Everything changed when Lucky Palmer introduced the Oculus Rift on the crowd funding website Kickstarter. Basic ingredients were ski glasses, a screen from a mobile phone, lenses and tracking sensors. A new recipe to build a cheap and good VR experience. Though some were disappointed that its popularity didn’t reach the numbers of an iPhone, there are already 6 million devices sold.

Artificial organs

Life was simple back then. When one of yours organs like heart or liver weren’t functioning you died. In the 21st century a revolution goes on to change this.

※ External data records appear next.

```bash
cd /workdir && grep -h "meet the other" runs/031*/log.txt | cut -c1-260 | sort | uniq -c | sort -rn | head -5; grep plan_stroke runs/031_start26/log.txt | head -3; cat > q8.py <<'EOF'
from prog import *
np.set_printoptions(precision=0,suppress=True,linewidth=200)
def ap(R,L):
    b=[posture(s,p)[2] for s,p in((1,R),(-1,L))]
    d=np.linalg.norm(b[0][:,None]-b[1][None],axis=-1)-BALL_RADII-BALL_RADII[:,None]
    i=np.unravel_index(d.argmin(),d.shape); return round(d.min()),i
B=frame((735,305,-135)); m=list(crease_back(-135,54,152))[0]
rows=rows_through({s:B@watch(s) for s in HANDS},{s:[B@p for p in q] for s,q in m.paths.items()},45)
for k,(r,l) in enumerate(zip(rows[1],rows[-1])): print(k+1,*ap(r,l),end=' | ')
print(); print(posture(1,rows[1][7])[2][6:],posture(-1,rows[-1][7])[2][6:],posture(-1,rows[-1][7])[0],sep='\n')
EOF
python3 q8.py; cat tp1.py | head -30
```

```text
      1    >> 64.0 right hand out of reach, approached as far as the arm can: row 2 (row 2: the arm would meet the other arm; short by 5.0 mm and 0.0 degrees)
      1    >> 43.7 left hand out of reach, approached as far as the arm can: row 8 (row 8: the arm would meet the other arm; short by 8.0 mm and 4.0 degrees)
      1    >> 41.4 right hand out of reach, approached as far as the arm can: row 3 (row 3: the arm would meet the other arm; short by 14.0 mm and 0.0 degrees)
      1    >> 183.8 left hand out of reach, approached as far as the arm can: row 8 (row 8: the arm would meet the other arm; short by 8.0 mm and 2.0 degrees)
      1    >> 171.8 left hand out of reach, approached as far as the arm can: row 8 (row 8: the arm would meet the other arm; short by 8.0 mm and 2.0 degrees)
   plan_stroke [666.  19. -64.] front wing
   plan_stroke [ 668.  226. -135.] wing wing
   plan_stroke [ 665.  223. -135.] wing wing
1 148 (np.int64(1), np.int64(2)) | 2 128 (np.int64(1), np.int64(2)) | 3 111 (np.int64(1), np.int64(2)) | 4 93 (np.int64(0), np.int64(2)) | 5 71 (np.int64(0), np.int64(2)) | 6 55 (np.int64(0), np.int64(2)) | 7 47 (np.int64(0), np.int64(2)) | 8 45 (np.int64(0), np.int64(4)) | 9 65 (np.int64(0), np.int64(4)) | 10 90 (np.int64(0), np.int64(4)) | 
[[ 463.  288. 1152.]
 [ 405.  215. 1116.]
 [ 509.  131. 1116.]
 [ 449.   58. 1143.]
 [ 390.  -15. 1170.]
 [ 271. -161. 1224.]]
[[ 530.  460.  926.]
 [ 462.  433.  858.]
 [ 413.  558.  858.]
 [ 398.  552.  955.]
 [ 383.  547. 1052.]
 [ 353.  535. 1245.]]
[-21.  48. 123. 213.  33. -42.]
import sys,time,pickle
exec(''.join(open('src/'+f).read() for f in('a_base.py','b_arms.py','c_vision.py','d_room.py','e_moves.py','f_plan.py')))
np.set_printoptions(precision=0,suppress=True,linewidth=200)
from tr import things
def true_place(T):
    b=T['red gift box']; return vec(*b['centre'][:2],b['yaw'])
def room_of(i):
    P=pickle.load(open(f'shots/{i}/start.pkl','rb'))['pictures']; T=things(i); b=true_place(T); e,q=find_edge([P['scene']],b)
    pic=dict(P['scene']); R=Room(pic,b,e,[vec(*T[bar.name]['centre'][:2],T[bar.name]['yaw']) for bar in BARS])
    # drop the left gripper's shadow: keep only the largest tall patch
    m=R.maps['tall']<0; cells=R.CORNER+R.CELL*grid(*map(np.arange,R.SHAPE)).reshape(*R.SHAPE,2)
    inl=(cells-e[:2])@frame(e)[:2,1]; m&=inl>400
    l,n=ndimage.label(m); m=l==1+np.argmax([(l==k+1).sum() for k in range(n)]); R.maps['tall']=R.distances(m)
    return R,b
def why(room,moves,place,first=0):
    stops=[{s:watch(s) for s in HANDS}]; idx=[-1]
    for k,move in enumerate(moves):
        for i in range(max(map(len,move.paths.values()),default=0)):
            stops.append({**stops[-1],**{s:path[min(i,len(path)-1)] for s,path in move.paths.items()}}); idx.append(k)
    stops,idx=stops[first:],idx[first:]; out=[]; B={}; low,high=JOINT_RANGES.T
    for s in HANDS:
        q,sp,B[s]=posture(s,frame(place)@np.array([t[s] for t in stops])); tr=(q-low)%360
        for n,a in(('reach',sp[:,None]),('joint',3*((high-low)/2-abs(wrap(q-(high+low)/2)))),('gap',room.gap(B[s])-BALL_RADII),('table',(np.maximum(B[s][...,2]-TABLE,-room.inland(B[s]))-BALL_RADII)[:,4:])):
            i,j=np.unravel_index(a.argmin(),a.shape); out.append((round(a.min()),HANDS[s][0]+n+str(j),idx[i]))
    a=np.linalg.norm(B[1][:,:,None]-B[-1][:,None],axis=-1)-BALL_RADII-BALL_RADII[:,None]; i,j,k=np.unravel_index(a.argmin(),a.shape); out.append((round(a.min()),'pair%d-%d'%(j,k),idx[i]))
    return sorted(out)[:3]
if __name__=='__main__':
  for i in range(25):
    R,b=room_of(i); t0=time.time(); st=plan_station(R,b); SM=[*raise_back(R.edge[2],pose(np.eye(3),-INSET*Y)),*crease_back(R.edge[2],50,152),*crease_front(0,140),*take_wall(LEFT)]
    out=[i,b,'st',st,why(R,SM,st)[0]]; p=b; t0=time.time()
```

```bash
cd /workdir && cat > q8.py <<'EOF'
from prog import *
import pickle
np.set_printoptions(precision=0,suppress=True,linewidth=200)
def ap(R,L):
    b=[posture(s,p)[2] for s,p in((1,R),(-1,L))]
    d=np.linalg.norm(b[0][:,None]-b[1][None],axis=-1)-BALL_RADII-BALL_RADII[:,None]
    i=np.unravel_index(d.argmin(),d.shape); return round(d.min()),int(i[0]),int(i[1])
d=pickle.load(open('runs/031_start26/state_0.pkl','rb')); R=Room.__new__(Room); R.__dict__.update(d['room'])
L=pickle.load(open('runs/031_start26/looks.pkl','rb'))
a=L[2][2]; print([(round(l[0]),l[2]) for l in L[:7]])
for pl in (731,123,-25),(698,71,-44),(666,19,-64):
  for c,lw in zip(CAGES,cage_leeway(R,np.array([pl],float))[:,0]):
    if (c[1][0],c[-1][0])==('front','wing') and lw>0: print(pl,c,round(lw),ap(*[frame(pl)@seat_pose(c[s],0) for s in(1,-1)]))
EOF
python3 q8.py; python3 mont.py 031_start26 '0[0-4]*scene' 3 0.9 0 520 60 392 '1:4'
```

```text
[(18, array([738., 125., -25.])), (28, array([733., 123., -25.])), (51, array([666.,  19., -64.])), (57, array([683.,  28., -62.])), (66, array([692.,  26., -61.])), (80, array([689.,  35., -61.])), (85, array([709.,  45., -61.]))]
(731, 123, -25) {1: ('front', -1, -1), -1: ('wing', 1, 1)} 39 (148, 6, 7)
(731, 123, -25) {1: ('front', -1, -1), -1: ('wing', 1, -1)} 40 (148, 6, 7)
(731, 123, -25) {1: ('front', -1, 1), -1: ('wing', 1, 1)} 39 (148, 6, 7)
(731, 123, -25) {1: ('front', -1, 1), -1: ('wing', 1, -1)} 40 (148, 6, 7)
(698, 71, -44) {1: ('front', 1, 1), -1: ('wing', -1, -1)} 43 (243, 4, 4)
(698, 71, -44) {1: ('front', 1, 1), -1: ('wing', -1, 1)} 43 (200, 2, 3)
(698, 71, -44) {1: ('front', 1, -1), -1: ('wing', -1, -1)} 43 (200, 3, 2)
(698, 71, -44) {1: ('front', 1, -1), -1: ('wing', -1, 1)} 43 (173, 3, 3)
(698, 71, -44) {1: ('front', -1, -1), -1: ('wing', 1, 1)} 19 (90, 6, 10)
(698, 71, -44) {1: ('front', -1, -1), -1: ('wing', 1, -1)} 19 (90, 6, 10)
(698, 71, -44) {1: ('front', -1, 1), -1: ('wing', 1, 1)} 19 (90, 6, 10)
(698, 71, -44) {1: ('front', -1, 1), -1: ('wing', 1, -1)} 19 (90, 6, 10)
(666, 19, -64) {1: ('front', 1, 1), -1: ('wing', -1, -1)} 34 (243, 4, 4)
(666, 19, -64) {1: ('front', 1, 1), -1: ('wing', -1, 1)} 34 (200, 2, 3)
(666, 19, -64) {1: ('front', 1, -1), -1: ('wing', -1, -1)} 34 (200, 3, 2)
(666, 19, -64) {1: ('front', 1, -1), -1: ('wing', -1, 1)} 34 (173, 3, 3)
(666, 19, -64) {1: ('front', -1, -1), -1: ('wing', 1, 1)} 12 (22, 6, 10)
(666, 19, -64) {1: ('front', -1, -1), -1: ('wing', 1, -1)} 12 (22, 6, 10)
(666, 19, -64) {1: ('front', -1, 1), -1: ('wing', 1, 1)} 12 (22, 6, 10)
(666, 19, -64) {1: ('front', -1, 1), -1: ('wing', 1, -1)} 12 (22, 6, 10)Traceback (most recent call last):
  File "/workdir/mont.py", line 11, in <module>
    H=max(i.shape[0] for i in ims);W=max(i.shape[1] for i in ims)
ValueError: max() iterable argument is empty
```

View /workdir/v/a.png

Advancements in electronics and stem cell research make this possible. This leads to artificial hearts, liver, pancreas, kidneys and lungs. The first artificial heart was already implemented in 1982. The difference with 21st approaches is that it is made from the patients own stem cells, and they are grown in the lab to be a perfect fit for a specific person.

Cloud: Amazon AWS

The road from servers at the office to cloud computing is also a story of many small steps. First, rooms were created especially for hosting servers. Because of networking advancements these servers didn’t need to be located at the office anymore. Later the servers were moved to third-party companies who hosted the server in a data center.

Because of virtualization and containerization it became less and less important where software was running. It was running somewhere in the ‘cloud’. This is also sometimes sarcastically called “on somebody else’s computer”.

Nowadays big vendors like Amazon AWS or Microsoft Azure offer off-the-shelve applications where companies are paying for usage. Not everyone is aware that most of the things like Netflix and Spotify run in the cloud. A journalist blocked Amazon AWS and couldn’t use a lot of those services anymore. Her mobile device tried to make 98000 connections to Amazon in a week.